Her mind was filled with worry and sadness. Her father had passed away the past month and things have been chaotic and down right depressing. Her mother wasn’t handling it well at all. She felt lost without him and she had no motivation or will to do anything, she was just so focused on the heart break and pain. She wouldn’t go out with her friends anymore or even go to a movie or to the store.
Although, she was worried for her mother it also got her thinking about her future.
“Steve, if anything were to happen to me....” Peggy began nervously. “You would be okay right? You would move on and live your life without me, right?”
He sat up slowing and looked at Peggy with fear in his eyes. He took her hand.
“Peg are okay? What’s wrong? Are you sick?”

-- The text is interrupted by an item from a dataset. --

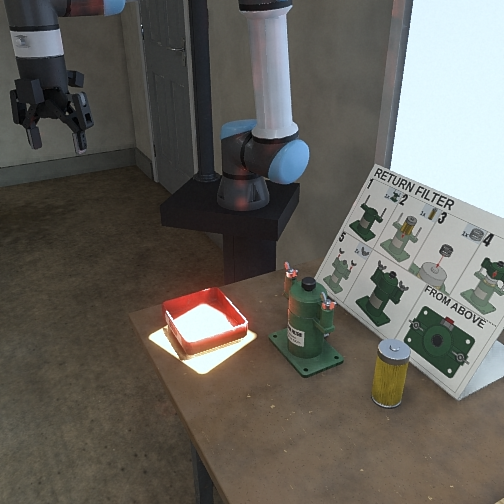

“Steve I’m fine.” She assured him as she put a hand on his cheek. “Nothings wrong. It’s just something I think we should talk about. I mean with my father passing and misery and pain that my mother is going through, I figured maybe we should talk about what we would want if the other one died suddenly. I mean it’s not unrealistic and especially for me since I work at shield. My parents were togther for 63 years, that’s a majority of their life spent togther. I hope that we will last that long. You know? that we both live to see our kids get married and have families of their own. But I don’t know what the future holds. I just want you to know what I would want from you.”
“Peg, I-i cant...I won’t- I don’t wana talk about this.” He spoke nervously, as he laid down pulled the covers over him.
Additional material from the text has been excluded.